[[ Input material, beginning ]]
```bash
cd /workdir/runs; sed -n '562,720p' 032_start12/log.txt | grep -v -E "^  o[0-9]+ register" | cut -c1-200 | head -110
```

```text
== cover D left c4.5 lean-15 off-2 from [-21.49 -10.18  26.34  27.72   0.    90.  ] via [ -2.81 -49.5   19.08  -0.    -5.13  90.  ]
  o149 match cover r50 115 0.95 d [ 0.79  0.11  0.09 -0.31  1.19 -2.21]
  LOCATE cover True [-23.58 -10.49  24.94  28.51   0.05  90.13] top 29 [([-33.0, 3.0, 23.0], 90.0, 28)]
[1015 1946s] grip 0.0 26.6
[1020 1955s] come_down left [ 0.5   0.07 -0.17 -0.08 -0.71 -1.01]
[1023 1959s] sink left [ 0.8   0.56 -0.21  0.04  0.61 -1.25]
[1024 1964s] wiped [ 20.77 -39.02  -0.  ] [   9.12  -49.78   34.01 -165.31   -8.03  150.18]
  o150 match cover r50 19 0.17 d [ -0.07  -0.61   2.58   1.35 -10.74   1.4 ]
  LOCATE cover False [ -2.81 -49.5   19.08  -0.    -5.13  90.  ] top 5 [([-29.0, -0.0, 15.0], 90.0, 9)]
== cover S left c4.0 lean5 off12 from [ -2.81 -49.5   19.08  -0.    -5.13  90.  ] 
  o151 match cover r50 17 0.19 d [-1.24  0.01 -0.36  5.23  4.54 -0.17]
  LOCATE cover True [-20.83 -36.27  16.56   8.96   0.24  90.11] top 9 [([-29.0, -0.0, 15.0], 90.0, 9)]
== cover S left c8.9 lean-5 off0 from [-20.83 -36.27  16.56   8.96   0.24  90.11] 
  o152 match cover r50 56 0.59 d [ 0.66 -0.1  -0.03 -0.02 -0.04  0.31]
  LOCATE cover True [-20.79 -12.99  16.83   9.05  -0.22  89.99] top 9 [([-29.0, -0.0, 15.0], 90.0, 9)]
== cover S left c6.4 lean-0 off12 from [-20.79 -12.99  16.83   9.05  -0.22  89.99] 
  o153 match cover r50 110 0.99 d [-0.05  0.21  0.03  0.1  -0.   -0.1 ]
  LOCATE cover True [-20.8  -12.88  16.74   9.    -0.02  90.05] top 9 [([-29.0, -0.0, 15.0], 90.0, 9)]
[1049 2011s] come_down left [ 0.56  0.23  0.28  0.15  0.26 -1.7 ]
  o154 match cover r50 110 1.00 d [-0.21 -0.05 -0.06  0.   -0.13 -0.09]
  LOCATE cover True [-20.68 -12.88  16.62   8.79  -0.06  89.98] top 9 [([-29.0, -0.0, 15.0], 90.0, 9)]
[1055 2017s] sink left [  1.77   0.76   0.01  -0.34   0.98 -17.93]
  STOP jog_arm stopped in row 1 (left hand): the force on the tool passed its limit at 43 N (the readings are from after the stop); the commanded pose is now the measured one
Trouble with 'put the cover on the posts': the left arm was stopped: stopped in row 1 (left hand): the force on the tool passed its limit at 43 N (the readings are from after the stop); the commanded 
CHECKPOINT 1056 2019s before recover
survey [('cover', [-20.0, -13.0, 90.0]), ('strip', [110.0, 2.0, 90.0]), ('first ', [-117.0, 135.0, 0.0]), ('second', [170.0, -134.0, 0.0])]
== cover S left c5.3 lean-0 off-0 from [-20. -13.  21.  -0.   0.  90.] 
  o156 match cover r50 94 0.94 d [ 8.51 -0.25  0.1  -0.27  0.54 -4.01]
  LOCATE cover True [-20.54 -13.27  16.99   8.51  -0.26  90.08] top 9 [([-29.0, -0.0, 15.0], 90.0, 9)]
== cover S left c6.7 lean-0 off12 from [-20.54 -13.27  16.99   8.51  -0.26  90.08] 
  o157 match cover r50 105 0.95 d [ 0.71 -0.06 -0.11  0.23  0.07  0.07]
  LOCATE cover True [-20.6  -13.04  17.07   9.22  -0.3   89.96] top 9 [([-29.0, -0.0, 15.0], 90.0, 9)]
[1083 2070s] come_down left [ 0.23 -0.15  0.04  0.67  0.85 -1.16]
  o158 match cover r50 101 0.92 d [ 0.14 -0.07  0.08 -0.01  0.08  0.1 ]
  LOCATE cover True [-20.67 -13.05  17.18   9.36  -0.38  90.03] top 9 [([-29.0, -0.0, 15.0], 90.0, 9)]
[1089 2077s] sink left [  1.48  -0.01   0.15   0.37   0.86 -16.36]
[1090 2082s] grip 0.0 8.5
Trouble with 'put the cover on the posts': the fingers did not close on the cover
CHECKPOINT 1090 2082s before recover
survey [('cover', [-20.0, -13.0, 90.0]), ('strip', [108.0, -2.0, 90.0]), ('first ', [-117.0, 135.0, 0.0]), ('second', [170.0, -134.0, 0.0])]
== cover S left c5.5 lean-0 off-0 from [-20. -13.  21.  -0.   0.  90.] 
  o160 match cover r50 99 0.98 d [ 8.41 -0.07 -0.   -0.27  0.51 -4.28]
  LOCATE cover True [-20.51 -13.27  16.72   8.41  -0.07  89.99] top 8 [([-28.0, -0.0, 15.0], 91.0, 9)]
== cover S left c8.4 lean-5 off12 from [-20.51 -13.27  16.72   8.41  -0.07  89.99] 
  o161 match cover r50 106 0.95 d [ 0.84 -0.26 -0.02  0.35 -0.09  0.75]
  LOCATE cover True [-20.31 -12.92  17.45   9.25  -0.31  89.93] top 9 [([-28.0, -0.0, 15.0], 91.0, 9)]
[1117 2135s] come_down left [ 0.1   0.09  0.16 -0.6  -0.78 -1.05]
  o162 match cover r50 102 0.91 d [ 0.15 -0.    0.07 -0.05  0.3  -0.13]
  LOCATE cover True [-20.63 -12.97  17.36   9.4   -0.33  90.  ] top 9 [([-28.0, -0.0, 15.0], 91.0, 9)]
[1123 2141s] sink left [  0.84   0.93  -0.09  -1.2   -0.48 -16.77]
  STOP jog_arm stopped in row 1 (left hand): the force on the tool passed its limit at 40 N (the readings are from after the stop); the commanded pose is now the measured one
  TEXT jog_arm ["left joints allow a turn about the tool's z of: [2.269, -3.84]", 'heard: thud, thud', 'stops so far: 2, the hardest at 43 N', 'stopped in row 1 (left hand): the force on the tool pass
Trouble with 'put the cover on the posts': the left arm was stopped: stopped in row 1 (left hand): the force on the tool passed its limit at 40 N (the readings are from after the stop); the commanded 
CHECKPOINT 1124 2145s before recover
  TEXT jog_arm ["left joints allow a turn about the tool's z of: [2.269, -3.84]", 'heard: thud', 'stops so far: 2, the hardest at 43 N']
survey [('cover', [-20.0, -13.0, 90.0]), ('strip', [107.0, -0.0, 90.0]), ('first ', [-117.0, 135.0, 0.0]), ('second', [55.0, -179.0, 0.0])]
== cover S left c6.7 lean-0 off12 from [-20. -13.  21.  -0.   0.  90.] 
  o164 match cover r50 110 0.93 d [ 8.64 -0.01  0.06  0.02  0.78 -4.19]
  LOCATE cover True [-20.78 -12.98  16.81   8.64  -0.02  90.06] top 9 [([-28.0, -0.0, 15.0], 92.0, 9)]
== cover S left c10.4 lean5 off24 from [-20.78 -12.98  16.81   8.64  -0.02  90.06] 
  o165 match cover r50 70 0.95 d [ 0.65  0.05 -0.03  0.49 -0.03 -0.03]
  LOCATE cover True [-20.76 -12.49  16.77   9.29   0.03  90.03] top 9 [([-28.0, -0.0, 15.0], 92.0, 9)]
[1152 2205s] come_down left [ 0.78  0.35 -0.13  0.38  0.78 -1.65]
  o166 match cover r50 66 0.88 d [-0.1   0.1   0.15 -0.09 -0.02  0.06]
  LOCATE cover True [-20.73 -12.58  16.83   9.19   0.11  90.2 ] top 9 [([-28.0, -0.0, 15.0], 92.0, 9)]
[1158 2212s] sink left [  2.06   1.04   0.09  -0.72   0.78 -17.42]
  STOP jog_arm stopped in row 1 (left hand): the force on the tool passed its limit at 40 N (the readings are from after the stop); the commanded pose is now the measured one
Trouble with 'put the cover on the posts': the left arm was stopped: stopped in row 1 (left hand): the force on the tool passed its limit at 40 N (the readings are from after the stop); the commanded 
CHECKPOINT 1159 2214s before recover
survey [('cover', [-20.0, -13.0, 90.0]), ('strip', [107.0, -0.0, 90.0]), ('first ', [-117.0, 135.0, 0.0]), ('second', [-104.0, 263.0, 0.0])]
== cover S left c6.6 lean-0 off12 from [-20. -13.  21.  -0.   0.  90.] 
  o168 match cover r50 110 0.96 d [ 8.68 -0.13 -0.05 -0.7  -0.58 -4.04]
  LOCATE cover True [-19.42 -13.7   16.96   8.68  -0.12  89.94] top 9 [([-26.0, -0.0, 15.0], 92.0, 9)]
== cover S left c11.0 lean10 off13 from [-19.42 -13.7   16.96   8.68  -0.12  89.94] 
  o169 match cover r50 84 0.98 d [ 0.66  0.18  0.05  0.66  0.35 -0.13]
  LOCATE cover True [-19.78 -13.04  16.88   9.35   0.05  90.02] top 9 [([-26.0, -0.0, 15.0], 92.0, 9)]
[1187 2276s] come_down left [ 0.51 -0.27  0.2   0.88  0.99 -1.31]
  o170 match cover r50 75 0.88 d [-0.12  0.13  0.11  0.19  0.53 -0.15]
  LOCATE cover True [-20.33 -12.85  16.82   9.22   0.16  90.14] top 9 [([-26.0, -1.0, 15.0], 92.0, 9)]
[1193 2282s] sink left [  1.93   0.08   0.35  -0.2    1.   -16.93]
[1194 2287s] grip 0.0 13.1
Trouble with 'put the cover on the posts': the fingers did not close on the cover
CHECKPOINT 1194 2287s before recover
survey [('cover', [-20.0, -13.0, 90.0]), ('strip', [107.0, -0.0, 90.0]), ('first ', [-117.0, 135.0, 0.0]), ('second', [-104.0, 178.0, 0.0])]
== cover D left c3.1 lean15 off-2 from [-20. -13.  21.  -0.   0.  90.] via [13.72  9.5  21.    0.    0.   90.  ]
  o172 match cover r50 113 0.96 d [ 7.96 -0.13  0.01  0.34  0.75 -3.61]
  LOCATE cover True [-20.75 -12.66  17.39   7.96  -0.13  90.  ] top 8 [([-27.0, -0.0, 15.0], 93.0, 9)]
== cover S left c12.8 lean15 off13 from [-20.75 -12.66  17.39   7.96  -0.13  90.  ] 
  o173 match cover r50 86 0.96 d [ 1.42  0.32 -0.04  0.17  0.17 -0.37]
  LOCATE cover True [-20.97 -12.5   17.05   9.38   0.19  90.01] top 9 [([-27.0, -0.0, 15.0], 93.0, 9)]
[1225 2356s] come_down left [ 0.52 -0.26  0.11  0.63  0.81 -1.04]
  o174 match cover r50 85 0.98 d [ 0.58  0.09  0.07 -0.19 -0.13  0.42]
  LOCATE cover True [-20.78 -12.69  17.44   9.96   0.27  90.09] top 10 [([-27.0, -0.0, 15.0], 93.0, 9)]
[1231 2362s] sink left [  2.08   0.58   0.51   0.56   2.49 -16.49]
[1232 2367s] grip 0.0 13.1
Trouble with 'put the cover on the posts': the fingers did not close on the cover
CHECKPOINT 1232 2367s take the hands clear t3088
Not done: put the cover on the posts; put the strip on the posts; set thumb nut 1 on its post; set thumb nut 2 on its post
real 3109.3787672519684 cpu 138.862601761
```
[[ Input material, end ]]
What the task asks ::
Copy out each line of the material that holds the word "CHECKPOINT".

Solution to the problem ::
CHECKPOINT 1056 2019s before recover
CHECKPOINT 1090 2082s before recover
CHECKPOINT 1124 2145s before recover
CHECKPOINT 1159 2214s before recover
CHECKPOINT 1194 2287s before recover
CHECKPOINT 1232 2367s take the hands clear t3088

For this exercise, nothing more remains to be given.